As mentioned in the previous section, variables can be marked for execution in a Slurm job with the cluster=True argument to the decorator:

@Variable(title="Foo", cluster=True)
def foo(run):
    # some heavy computation ...
    return 42

This should work out-of-the-box with no other configuration needed. By default DAMNIT will figure out an appropriate partition that user has access to, but that can be overridden by explicitly setting a partition or reservation:

# Set a reservation
$ damnit db-config slurm_reservation upex_001234

# Set a partition
$ damnit db-config slurm_partition allgpu

If both slurm_reservation and slurm_partition are set, the reservation will be chosen. The jobs will be named something like r42-p1234-damnit and both stdout and stderr will be written to the run's log file in the process_logs/ directory.

Warning

Make sure to delete the reservation setting after the reservation has expired, otherwise Slurm jobs will fail to launch.

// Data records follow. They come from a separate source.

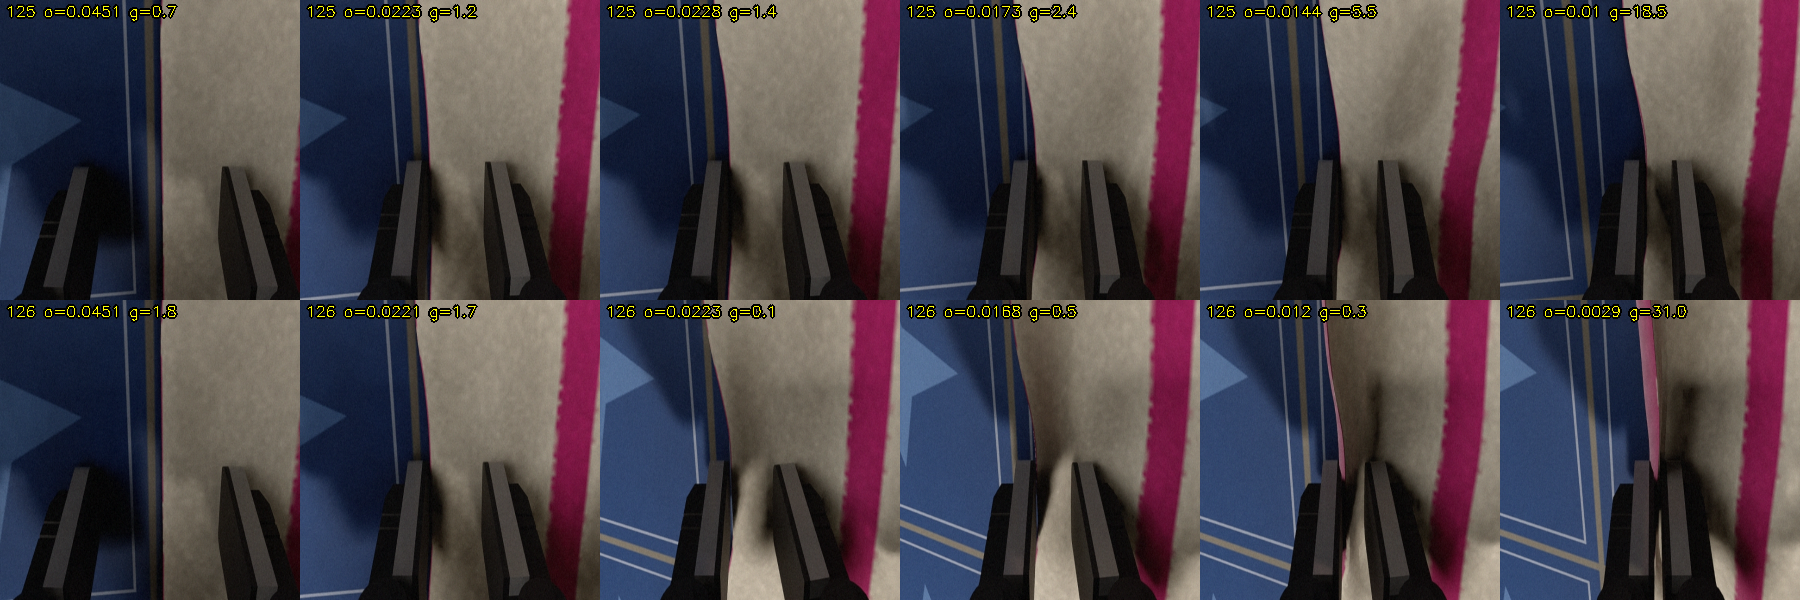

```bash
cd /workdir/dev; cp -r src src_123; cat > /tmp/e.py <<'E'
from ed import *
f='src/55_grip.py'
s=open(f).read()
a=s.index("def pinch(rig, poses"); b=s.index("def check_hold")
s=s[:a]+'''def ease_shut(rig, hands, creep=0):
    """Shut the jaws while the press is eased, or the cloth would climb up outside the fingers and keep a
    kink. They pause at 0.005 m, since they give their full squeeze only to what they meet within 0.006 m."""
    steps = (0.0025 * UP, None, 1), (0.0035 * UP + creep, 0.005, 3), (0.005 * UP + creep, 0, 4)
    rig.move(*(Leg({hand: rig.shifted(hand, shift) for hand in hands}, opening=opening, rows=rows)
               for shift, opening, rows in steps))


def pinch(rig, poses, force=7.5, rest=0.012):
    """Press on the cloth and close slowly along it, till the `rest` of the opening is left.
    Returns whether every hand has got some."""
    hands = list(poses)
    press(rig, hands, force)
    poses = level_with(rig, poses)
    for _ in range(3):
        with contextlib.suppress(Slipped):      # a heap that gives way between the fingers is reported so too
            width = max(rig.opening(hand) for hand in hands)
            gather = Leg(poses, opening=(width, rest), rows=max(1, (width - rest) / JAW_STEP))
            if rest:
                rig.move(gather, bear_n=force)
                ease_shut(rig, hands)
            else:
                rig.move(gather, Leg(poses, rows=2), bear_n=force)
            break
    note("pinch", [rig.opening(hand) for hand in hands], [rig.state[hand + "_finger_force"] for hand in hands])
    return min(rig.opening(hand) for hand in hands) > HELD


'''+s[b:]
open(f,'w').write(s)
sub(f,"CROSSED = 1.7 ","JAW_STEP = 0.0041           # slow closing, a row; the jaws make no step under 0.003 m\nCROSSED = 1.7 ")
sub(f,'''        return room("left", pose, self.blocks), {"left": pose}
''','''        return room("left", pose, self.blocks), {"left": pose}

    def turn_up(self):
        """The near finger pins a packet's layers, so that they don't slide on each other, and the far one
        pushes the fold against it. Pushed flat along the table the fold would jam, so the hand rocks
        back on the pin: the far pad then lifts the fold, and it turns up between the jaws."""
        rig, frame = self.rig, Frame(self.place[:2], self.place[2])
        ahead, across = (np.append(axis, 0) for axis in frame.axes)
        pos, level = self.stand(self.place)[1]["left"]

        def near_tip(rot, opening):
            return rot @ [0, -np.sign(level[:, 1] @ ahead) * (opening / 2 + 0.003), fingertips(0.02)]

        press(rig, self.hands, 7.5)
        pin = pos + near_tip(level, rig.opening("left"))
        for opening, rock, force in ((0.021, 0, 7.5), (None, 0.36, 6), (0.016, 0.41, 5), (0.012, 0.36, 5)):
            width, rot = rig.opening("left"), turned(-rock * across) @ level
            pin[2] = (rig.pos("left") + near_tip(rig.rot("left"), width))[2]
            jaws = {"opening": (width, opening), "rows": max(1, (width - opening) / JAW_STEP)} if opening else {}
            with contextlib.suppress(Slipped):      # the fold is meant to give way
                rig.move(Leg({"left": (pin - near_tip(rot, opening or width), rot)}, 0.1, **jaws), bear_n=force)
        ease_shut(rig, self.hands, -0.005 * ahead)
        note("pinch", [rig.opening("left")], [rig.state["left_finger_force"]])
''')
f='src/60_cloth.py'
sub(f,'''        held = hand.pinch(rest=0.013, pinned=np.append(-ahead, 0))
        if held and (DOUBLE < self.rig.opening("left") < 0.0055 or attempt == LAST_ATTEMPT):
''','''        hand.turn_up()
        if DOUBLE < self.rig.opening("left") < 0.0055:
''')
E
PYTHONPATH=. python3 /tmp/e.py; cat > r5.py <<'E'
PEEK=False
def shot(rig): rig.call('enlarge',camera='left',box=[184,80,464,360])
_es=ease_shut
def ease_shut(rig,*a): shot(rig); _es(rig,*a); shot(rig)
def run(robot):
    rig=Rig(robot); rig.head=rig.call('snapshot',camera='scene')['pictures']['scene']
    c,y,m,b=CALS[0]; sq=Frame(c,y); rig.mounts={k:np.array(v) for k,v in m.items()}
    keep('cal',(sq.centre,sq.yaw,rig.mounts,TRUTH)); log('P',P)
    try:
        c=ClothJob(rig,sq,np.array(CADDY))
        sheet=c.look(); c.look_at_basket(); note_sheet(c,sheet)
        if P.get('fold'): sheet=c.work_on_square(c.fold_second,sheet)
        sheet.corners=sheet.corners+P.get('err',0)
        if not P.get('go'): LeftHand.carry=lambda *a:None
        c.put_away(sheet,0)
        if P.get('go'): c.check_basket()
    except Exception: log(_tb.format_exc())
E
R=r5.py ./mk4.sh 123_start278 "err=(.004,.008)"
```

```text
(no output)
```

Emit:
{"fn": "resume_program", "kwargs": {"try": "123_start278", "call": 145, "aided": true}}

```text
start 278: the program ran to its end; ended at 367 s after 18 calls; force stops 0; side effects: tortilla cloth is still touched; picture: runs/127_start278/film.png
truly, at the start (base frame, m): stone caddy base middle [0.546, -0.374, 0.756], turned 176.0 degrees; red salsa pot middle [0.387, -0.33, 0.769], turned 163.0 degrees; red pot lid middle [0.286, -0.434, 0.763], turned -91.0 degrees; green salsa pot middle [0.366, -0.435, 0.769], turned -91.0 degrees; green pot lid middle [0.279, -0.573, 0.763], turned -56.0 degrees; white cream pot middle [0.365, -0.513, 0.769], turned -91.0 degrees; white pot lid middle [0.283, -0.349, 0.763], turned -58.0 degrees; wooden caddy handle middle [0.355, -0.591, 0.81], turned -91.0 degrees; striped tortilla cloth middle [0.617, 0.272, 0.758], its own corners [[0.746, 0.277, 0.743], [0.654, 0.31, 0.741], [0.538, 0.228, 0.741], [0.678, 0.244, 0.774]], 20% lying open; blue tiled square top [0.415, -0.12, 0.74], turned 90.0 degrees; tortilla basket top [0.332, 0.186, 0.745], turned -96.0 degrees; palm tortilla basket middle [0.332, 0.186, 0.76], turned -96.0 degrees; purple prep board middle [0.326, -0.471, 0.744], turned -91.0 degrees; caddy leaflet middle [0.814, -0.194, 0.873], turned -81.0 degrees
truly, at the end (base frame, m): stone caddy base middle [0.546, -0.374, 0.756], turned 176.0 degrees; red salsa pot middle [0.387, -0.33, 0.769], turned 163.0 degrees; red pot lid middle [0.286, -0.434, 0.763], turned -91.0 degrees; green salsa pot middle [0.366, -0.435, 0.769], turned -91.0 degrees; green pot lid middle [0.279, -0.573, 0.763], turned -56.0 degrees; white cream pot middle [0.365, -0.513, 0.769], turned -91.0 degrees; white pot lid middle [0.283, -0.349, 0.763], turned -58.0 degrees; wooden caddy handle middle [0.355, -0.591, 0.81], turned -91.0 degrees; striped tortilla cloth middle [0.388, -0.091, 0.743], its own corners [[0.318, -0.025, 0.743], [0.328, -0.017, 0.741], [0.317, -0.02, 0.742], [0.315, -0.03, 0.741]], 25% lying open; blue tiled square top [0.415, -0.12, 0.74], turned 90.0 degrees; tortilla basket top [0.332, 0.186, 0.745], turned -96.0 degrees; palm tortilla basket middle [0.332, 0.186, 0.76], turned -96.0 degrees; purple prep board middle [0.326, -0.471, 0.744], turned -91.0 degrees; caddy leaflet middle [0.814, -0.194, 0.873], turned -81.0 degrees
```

$ damnit db-config slurm_reservation --delete

Using custom environments¤

DAMNIT supports running the context file in a user-defined Python environment, which is handy if there's a certain package you want that's only installed in a certain environment. At some point the setting for this will be exposed in the GUI, but right now you'll have to change it on the command line by passing the path to the python executable of the required environment:

$ damnit db-config context_python /path/to/your/python

The environment must have these dependencies installed for DAMNIT to work:

  • extra_data
  • extra_proposal

If your variables return plotly plots, the environment must also have the kaleido package.

Starting from scratch¤

Sometimes it's useful to delete all of the data so far and start from scratch. As long as you have the context file this is safe, with the caveat that comments and user-editable variables cannot be restored.

The steps to delete all existing data are:

  1. rm runs.sqlite to delete the database used by the GUI.
  2. rm -rf extracted_data/ to delete the HDF5 files created by the backend.
  3. damnit proposal 1234 to create a blank database for the given proposal.

And then you can reprocess runs with damnit reprocess to restore their data.